Trump uderza w Bidena. Stanowcza decyzja prezydenta USA
Donald Trump ogłosił, że uchyla wszystkie rozporządzenia podpisane autopisem za kadencji Joe Bidena. "Nie ma już mocy ani skutków prawnych" - przekazał obecny prezydent Stanów Zjednoczonych.
Najważniejsze informacje:
- Donald Trump anulował dokumenty podpisane przez Joe Bidena za pomocą autopenu.
- Według obecnego prezydenta USA używanie urządzenia do powielania podpisów bez zgody prezydenta jest zakazane.
- Trump zarzuca nielegalne działania osobom z otoczenia Bidena.

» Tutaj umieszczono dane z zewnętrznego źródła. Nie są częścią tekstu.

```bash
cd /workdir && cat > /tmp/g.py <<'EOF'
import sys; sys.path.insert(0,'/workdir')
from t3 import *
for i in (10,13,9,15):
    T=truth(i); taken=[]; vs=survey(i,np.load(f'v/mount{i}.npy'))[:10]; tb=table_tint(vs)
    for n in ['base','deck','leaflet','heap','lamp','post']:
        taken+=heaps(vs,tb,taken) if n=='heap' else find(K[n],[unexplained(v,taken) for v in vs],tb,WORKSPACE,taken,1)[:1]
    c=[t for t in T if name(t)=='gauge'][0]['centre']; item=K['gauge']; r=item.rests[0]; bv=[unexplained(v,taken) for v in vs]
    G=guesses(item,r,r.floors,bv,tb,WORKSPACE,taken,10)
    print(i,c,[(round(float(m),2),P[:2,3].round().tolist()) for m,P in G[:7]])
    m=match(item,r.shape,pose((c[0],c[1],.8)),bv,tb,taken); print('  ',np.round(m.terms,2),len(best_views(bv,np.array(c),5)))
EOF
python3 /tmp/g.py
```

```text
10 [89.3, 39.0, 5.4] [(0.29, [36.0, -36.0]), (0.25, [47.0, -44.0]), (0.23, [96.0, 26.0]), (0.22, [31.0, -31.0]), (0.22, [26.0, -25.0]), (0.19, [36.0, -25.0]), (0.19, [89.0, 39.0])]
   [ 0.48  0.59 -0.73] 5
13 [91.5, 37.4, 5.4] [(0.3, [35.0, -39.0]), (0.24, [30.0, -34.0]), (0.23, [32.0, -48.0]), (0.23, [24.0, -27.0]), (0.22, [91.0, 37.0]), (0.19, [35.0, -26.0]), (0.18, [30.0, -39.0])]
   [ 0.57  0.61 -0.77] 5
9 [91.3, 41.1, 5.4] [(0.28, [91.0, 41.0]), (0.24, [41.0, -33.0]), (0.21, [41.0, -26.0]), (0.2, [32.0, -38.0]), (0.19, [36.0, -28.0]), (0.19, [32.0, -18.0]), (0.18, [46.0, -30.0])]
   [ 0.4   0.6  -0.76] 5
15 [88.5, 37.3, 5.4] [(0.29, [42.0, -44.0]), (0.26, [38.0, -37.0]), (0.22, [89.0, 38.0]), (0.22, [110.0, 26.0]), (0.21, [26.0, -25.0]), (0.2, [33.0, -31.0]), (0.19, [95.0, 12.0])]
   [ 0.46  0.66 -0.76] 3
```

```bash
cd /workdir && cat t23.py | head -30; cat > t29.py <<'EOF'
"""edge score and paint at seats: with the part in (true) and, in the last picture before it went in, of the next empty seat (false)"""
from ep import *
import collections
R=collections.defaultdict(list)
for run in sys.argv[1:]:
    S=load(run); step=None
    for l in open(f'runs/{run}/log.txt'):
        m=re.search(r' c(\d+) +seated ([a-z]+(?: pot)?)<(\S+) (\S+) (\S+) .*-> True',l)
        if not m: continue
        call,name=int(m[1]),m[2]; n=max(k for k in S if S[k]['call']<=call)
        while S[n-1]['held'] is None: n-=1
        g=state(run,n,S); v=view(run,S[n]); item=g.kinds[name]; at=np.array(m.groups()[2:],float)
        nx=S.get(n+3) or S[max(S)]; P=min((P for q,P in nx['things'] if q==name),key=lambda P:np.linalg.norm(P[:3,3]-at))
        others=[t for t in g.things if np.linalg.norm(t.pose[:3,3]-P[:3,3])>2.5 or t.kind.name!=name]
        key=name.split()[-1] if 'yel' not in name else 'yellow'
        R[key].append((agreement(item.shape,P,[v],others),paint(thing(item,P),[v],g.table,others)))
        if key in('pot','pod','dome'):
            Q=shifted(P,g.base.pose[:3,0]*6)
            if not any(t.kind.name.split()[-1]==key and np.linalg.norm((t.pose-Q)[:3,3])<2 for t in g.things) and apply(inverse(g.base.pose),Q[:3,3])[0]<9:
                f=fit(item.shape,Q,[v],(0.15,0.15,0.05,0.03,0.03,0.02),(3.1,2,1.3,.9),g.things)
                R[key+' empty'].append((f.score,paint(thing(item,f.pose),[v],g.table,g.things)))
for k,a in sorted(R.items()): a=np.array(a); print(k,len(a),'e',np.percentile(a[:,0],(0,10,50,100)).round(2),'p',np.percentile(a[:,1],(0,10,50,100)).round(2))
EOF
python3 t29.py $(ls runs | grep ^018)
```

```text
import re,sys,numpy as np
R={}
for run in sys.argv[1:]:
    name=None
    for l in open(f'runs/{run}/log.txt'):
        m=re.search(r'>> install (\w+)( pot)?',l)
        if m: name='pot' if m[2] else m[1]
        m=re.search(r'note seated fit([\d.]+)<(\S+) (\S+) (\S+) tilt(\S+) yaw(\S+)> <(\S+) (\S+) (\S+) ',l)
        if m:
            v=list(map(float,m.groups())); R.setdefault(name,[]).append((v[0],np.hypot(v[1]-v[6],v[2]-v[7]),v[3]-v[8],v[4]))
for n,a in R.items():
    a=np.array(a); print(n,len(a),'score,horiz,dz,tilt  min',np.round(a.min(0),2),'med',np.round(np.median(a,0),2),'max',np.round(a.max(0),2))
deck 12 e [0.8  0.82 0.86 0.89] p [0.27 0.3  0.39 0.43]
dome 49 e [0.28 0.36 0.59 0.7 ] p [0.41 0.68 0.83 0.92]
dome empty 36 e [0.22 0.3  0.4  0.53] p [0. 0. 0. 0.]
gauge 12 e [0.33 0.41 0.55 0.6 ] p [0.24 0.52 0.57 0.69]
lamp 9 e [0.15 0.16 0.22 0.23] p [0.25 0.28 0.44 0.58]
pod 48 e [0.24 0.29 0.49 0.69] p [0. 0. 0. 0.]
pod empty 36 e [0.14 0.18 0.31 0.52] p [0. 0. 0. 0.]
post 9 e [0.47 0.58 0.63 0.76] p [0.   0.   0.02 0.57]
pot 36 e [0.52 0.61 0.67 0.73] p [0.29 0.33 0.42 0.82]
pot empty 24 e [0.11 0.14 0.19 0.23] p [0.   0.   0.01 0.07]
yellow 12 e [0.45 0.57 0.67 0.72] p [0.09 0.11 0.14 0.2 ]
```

Skandal korupcyjny w Ukrainie. Najbliższe otoczenie Zełenskiego pod lupą służb
"Każdy dokument podpisany przez Śpiącego Joe Bidena za pomocą autopenu (urządzenia do powielania podpisów, przyp. red.), co stanowiło około 92 proc. wszystkich dokumentów, zostaje niniejszym uchylony i nie ma już mocy ani skutków prawnych" - napisał Donald Trump na platformie Truth Social.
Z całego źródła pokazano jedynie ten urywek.